In 1981 Charles and Diana got married. We were on summer holiday in England at the time and the night before the wedding we (a family of 10) went to Hyde Park to see the fireworks and hopefully see Prince Charles, who was apparently attending that night. I remember Hyde Park being busy, we sat somewhere on the grass with our picnic dinner in a less crowded part, and of course we never even caught a glimpse of Charles. The fireworks were great, though. We all watched the royal wedding itself the next day in the TV room of the campsite we were staying at. My younger sister was 8, I was 11, and we, like so very many girls that age, were captivated by Lady Diana and also that royal wedding. At home, we collected pictures and stuck them into scrapbooks.

By my mid teens I still liked looking at pictures of Diana and reading about her and seeing her on TV, but I lost that fangirling quality. I was more impressed by other royals (European royalty is always a big thing in German gossip magazines and I read a lot of gossip magazines then) such as the Swedish queen Silvia, who seemed to have more gravitas, but even that waned when I hit 15 or so.
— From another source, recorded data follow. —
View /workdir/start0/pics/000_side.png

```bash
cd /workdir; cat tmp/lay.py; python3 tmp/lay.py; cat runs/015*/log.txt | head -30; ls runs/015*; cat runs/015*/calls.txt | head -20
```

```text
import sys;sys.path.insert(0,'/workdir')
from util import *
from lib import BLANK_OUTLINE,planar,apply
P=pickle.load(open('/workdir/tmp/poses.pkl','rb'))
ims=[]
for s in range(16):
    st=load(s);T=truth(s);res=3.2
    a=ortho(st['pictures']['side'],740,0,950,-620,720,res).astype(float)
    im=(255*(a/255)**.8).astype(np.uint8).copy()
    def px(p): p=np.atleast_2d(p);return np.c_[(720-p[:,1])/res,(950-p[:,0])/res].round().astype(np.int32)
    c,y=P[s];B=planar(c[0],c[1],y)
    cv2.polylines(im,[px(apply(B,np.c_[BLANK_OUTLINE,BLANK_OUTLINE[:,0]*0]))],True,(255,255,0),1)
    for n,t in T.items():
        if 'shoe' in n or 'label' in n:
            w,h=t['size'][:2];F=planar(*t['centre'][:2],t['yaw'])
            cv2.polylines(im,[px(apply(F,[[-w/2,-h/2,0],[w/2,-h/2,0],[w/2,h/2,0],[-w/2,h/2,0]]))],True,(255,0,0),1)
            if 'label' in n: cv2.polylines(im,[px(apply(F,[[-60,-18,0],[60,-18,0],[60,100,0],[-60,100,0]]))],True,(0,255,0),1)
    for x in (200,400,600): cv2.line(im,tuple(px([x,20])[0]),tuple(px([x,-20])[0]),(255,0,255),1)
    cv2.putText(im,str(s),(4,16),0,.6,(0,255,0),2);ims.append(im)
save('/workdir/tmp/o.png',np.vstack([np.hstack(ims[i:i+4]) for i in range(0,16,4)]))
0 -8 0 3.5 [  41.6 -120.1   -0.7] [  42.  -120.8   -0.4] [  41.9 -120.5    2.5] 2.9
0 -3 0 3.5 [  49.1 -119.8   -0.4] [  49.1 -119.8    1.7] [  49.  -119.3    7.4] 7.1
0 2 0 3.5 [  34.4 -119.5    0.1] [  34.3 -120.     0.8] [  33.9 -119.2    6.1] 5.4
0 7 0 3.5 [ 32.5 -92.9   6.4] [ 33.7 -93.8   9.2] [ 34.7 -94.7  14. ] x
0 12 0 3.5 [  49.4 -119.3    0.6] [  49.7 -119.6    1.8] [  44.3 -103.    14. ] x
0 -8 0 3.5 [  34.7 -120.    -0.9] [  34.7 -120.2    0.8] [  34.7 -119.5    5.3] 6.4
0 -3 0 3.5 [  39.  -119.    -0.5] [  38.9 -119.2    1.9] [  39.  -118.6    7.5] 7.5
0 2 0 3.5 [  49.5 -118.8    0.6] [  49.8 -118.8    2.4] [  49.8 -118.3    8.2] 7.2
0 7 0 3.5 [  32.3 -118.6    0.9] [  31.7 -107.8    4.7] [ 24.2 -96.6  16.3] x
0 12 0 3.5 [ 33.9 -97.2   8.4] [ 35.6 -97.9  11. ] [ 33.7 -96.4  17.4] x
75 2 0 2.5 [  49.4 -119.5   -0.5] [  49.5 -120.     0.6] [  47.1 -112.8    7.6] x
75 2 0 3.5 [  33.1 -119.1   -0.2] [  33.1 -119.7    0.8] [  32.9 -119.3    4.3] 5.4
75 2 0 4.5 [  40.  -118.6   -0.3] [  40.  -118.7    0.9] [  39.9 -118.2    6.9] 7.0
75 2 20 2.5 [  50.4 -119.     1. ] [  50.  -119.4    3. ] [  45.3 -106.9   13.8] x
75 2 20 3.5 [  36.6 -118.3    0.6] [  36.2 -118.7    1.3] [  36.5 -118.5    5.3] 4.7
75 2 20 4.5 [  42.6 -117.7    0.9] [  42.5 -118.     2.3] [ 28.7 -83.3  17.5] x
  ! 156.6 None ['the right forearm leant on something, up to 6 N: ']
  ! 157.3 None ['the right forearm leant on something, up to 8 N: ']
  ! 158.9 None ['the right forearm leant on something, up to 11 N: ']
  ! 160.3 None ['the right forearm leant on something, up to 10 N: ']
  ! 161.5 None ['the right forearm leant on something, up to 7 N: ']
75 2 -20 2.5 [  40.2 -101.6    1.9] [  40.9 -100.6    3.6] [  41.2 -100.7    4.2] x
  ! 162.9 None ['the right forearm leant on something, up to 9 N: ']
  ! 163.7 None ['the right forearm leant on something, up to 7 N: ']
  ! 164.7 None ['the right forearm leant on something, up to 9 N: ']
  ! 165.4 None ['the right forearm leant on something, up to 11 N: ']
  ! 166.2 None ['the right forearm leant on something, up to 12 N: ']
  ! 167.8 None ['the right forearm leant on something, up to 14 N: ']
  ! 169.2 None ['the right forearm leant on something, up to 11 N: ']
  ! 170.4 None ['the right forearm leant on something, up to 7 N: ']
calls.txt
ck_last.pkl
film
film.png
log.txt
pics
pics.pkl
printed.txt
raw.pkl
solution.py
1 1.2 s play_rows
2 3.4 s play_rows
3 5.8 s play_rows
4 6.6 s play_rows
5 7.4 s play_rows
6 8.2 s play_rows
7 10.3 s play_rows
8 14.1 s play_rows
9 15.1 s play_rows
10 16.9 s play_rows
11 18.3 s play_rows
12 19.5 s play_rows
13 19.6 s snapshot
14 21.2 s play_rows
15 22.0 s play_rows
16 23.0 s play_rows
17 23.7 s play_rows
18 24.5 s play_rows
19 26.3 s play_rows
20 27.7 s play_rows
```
Still, with Diana being such a famous woman and me still quite liking her, I did read about her marriage falling apart in the early 1990s and I saw the famous TV interviews both she and Prince Charles gave and I even read that book Andrew Morton wrote about her. Once, in the early 1990s, I even saw the back of her when I was in London. It was pure chance, I was walking by a very busy Leicester Square, heard Princess Diana was there and then spotted the back of her surrounded by a crowd disappearing into a cinema for some film premiere.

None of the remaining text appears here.